= Ferdinand Brock Tupper =

British historian

Ferdinand Brock Tupper (1795–1874), was one of the leading historians of the Channel Islands.

==Life==

Brock Tupper was born in Guernsey in 1795 to parents John Elisha Tupper (shipowner and merchant from Les Cotils and Carrefour in Guernsey) and Elizabeth Brock (1767–1847), sister of Sir Isaac Brock.

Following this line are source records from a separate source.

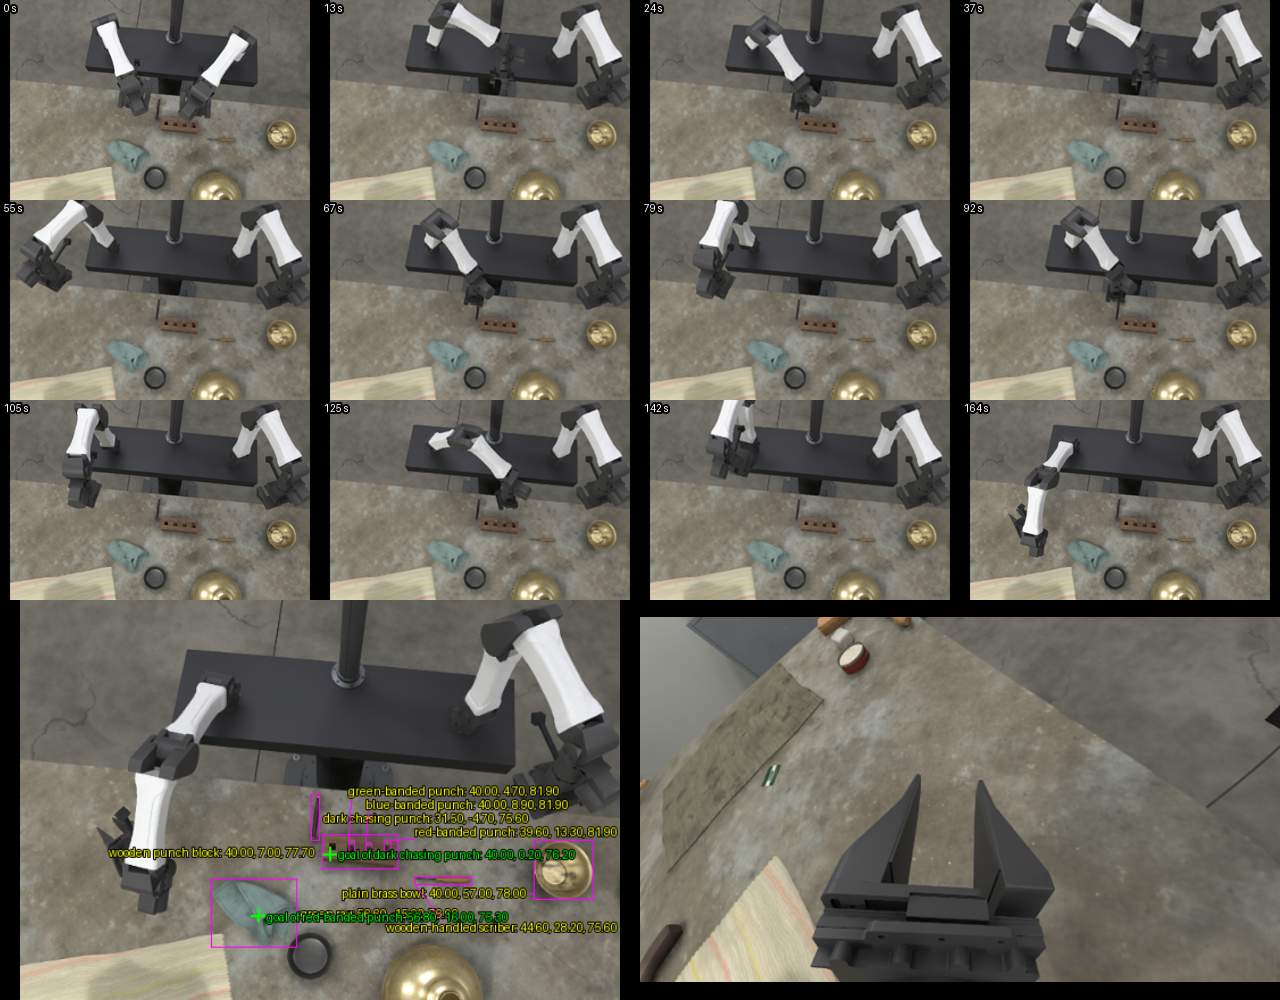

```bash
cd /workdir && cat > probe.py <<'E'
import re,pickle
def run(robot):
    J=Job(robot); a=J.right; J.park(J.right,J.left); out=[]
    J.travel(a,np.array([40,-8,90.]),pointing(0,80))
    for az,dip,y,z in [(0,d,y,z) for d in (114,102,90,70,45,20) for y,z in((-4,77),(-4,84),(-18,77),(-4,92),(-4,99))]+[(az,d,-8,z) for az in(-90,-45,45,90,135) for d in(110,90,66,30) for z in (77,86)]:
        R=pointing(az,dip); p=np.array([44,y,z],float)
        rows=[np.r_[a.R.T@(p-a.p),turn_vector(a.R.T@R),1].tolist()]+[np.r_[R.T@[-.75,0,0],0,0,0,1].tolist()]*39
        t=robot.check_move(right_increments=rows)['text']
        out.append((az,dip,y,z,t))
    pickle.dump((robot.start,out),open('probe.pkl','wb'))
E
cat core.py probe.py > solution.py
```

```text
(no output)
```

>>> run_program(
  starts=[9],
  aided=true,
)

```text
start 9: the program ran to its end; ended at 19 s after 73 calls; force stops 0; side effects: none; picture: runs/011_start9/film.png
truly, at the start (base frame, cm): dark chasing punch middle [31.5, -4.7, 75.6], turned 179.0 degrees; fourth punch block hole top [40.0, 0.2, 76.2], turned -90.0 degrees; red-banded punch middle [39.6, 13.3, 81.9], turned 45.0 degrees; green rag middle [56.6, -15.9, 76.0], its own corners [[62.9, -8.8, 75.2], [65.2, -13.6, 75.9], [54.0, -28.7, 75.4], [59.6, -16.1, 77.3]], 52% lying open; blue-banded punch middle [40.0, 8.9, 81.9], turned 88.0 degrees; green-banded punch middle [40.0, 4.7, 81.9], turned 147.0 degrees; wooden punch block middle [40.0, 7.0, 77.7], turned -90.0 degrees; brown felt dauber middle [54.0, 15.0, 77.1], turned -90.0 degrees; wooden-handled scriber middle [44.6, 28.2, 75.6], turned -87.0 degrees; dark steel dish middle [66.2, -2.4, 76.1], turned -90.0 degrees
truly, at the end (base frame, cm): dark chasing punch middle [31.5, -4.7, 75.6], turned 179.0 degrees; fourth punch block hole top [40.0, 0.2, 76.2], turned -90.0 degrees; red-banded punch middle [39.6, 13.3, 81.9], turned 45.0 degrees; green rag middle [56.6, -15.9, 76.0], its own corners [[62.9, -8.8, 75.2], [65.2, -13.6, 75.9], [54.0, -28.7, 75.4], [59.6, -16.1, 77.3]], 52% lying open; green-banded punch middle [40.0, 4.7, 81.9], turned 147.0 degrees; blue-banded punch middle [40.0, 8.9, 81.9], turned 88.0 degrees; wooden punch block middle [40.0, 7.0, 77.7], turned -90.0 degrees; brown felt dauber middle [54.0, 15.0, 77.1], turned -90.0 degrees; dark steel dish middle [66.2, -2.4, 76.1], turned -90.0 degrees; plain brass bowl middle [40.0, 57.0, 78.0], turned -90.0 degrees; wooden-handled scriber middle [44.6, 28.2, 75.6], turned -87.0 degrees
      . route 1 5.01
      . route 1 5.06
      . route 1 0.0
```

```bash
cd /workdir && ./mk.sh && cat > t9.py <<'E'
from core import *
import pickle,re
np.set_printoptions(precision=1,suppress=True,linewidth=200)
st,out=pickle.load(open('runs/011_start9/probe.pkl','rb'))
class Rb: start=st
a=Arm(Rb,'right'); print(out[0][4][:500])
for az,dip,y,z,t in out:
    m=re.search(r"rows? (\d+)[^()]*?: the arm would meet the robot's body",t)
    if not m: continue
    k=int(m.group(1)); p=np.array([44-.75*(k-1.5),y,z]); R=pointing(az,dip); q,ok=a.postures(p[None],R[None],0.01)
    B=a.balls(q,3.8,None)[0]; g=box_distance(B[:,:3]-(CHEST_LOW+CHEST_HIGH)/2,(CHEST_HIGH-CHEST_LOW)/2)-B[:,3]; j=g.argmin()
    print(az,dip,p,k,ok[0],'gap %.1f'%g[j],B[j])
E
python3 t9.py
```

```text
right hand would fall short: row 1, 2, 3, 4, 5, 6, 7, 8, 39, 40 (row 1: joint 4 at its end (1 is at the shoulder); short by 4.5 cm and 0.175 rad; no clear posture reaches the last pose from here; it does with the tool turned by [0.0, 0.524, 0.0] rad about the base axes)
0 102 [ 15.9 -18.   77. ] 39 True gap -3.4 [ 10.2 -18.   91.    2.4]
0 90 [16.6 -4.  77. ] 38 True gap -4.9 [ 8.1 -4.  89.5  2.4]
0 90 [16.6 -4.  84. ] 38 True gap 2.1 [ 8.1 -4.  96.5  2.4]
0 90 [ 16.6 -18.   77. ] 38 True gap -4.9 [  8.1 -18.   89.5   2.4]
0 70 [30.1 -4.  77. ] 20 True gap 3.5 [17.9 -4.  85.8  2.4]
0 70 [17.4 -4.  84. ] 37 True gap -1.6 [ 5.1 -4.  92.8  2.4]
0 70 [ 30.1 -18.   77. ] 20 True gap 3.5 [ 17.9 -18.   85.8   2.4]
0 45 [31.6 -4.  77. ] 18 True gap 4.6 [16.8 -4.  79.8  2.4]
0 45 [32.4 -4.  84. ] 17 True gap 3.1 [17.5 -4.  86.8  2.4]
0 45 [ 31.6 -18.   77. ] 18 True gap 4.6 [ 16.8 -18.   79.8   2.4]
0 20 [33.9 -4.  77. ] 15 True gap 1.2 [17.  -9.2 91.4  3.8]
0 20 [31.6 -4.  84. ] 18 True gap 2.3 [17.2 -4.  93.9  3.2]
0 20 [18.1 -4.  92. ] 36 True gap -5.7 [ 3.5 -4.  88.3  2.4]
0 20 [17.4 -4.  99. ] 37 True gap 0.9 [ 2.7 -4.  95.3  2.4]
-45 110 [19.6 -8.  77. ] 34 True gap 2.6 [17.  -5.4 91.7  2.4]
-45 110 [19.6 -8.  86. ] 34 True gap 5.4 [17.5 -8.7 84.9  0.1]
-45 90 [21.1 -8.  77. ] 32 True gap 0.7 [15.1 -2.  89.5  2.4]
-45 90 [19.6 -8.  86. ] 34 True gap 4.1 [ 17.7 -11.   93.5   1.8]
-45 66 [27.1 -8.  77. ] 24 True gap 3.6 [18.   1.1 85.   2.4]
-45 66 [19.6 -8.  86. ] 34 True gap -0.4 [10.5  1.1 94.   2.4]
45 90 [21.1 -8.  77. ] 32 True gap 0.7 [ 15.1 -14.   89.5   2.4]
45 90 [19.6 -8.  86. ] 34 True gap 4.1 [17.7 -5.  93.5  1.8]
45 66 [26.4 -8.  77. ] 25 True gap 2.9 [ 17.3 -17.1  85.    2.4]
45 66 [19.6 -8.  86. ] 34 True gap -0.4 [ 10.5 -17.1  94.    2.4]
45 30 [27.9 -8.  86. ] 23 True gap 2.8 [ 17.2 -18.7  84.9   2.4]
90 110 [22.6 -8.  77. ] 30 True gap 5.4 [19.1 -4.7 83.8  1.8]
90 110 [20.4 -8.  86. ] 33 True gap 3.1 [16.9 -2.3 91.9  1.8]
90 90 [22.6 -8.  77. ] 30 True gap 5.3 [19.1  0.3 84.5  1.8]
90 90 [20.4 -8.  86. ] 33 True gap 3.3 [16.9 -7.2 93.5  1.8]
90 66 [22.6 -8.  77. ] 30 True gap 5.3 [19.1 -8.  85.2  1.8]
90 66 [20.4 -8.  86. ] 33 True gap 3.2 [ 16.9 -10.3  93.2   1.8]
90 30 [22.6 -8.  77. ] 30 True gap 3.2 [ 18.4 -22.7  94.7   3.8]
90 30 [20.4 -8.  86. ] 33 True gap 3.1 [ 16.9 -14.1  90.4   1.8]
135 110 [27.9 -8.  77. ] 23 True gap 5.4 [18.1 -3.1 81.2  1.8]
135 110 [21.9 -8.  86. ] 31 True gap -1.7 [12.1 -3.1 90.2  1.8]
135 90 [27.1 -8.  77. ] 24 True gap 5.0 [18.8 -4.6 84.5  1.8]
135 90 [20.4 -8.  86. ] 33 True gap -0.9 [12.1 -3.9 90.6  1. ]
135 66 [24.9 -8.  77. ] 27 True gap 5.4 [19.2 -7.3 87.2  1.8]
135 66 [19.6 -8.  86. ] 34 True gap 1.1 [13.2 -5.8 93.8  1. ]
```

In 1845, Brock Tupper published The Life and Correspondence of Sir Isaac Brock, KB, which contains a wealth of information on General Brock and the War of 1812. After a near-mutiny at Fort George, Ontario, it was Tupper who reported by letter on the courts-martial (and subsequent executions of several) of the accused to Brock, and evidently corresponded with the General until the latter's death at the Battle of Queenston Heights.

Brock Tupper went on to publish Chronicles of Castle Cornet with details of its nine years siege during the civil wars, and frequent notices of the Channel Islands in 1851 and History of Guernsey and its Bailiwick; with occasional notices of Jersey in 1854. The latter remained the definitive reference work on the history of Guernsey until the publication of History of the Bailiwick of Guernsey by James Marr in 1982.

Brock Tupper married Mary Ann Herbert, and they had two daughters, Henrietta and Emily.

He died in 1874 leaving his elder daughter, Henrietta, as his literary executrix.

According to Henry Nicholas Paint, Point Tupper, Nova Scotia is named after Brock Tupper.